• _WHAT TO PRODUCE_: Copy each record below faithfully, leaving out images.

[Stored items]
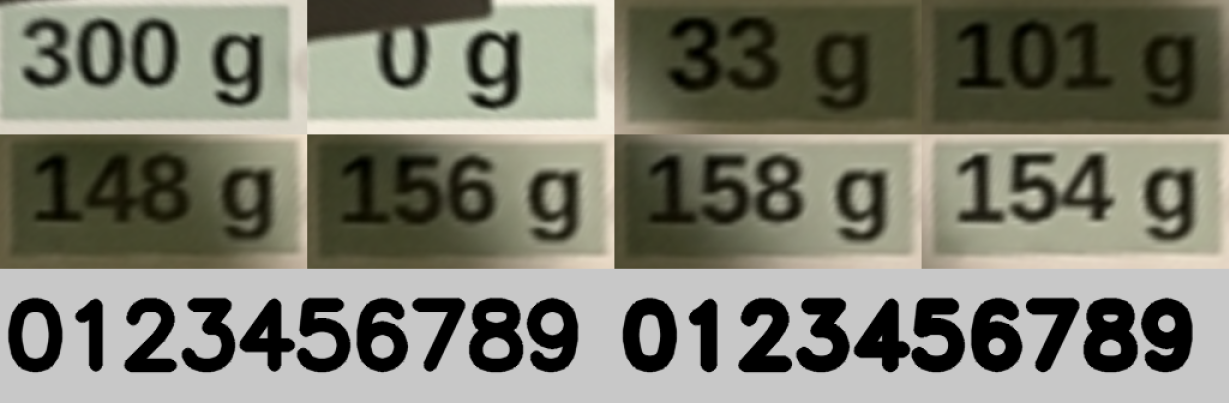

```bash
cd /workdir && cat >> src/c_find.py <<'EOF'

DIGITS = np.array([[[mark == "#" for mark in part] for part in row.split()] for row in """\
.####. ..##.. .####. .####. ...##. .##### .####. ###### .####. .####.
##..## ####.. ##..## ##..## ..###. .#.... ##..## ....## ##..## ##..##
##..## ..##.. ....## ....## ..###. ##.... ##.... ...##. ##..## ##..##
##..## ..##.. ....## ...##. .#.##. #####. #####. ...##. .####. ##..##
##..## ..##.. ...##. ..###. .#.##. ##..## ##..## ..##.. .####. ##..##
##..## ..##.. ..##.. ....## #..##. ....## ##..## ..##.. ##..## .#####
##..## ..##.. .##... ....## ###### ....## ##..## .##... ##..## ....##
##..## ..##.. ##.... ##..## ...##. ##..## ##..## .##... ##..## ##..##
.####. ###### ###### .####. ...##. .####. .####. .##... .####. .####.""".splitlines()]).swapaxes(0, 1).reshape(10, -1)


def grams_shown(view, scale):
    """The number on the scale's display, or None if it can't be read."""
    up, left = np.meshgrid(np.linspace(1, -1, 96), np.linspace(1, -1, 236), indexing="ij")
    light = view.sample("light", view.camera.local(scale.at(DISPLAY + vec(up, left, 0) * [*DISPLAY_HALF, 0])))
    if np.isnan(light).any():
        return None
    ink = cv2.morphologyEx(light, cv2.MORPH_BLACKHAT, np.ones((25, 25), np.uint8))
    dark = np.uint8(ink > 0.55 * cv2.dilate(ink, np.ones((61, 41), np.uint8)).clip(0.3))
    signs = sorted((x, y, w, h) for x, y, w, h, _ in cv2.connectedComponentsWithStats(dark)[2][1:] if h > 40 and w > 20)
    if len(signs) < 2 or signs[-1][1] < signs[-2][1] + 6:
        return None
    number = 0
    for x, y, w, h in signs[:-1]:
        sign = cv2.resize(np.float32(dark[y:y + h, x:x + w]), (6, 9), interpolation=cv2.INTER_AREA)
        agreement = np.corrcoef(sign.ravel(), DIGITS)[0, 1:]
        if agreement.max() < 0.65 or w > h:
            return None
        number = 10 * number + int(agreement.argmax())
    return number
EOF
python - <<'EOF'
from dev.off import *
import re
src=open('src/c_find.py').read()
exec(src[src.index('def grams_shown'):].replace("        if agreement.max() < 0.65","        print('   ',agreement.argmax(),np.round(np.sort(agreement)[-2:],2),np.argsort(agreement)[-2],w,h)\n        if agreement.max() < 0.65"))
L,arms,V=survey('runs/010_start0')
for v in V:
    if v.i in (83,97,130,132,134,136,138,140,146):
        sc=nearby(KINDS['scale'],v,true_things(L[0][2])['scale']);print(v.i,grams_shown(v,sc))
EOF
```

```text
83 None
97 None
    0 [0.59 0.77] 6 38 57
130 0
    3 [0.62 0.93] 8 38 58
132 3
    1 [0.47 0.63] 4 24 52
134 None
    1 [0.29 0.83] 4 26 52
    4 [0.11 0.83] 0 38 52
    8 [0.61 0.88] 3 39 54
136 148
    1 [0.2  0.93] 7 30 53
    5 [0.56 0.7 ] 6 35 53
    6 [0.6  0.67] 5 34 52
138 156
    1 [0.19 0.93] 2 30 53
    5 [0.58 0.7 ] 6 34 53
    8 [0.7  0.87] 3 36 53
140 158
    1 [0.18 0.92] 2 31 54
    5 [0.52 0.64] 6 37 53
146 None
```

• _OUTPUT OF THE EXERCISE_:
```bash
cd /workdir && cat >> src/c_find.py <<'EOF'

DIGITS = np.array([[[mark == "#" for mark in part] for part in row.split()] for row in """\
.####. ..##.. .####. .####. ...##. .##### .####. ###### .####. .####.
##..## ####.. ##..## ##..## ..###. .#.... ##..## ....## ##..## ##..##
##..## ..##.. ....## ....## ..###. ##.... ##.... ...##. ##..## ##..##
##..## ..##.. ....## ...##. .#.##. #####. #####. ...##. .####. ##..##
##..## ..##.. ...##. ..###. .#.##. ##..## ##..## ..##.. .####. ##..##
##..## ..##.. ..##.. ....## #..##. ....## ##..## ..##.. ##..## .#####
##..## ..##.. .##... ....## ###### ....## ##..## .##... ##..## ....##
##..## ..##.. ##.... ##..## ...##. ##..## ##..## .##... ##..## ##..##
.####. ###### ###### .####. ...##. .####. .####. .##... .####. .####.""".splitlines()]).swapaxes(0, 1).reshape(10, -1)


def grams_shown(view, scale):
    """The number on the scale's display, or None if it can't be read."""
    up, left = np.meshgrid(np.linspace(1, -1, 96), np.linspace(1, -1, 236), indexing="ij")
    light = view.sample("light", view.camera.local(scale.at(DISPLAY + vec(up, left, 0) * [*DISPLAY_HALF, 0])))
    if np.isnan(light).any():
        return None
    ink = cv2.morphologyEx(light, cv2.MORPH_BLACKHAT, np.ones((25, 25), np.uint8))
    dark = np.uint8(ink > 0.55 * cv2.dilate(ink, np.ones((61, 41), np.uint8)).clip(0.3))
    signs = sorted((x, y, w, h) for x, y, w, h, _ in cv2.connectedComponentsWithStats(dark)[2][1:] if h > 40 and w > 20)
    if len(signs) < 2 or signs[-1][1] < signs[-2][1] + 6:
        return None
    number = 0
    for x, y, w, h in signs[:-1]:
        sign = cv2.resize(np.float32(dark[y:y + h, x:x + w]), (6, 9), interpolation=cv2.INTER_AREA)
        agreement = np.corrcoef(sign.ravel(), DIGITS)[0, 1:]
        if agreement.max() < 0.65 or w > h:
            return None
        number = 10 * number + int(agreement.argmax())
    return number
EOF
python - <<'EOF'
from dev.off import *
import re
src=open('src/c_find.py').read()
exec(src[src.index('def grams_shown'):].replace("        if agreement.max() < 0.65","        print('   ',agreement.argmax(),np.round(np.sort(agreement)[-2:],2),np.argsort(agreement)[-2],w,h)\n        if agreement.max() < 0.65"))
L,arms,V=survey('runs/010_start0')
for v in V:
    if v.i in (83,97,130,132,134,136,138,140,146):
        sc=nearby(KINDS['scale'],v,true_things(L[0][2])['scale']);print(v.i,grams_shown(v,sc))
EOF
```

```text
83 None
97 None
    0 [0.59 0.77] 6 38 57
130 0
    3 [0.62 0.93] 8 38 58
132 3
    1 [0.47 0.63] 4 24 52
134 None
    1 [0.29 0.83] 4 26 52
    4 [0.11 0.83] 0 38 52
    8 [0.61 0.88] 3 39 54
136 148
    1 [0.2  0.93] 7 30 53
    5 [0.56 0.7 ] 6 35 53
    6 [0.6  0.67] 5 34 52
138 156
    1 [0.19 0.93] 2 30 53
    5 [0.58 0.7 ] 6 34 53
    8 [0.7  0.87] 3 36 53
140 158
    1 [0.18 0.92] 2 31 54
    5 [0.52 0.64] 6 37 53
146 None
```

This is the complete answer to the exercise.